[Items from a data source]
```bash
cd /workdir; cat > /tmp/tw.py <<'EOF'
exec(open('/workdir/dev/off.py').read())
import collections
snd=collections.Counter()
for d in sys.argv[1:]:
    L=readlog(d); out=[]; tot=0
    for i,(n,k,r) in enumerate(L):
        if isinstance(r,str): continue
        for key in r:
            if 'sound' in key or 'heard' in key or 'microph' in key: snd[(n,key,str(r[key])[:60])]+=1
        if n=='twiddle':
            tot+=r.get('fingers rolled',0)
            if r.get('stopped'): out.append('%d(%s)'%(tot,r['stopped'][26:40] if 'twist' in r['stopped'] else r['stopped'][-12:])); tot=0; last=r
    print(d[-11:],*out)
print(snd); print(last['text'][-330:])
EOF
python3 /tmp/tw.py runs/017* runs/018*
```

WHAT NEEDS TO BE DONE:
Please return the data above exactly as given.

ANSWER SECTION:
```bash
cd /workdir; cat > /tmp/tw.py <<'EOF'
exec(open('/workdir/dev/off.py').read())
import collections
snd=collections.Counter()
for d in sys.argv[1:]:
    L=readlog(d); out=[]; tot=0
    for i,(n,k,r) in enumerate(L):
        if isinstance(r,str): continue
        for key in r:
            if 'sound' in key or 'heard' in key or 'microph' in key: snd[(n,key,str(r[key])[:60])]+=1
        if n=='twiddle':
            tot+=r.get('fingers rolled',0)
            if r.get('stopped'): out.append('%d(%s)'%(tot,r['stopped'][26:40] if 'twist' in r['stopped'] else r['stopped'][-12:])); tot=0; last=r
    print(d[-11:],*out)
print(snd); print(last['text'][-330:])
EOF
python3 /tmp/tw.py runs/017* runs/018*
```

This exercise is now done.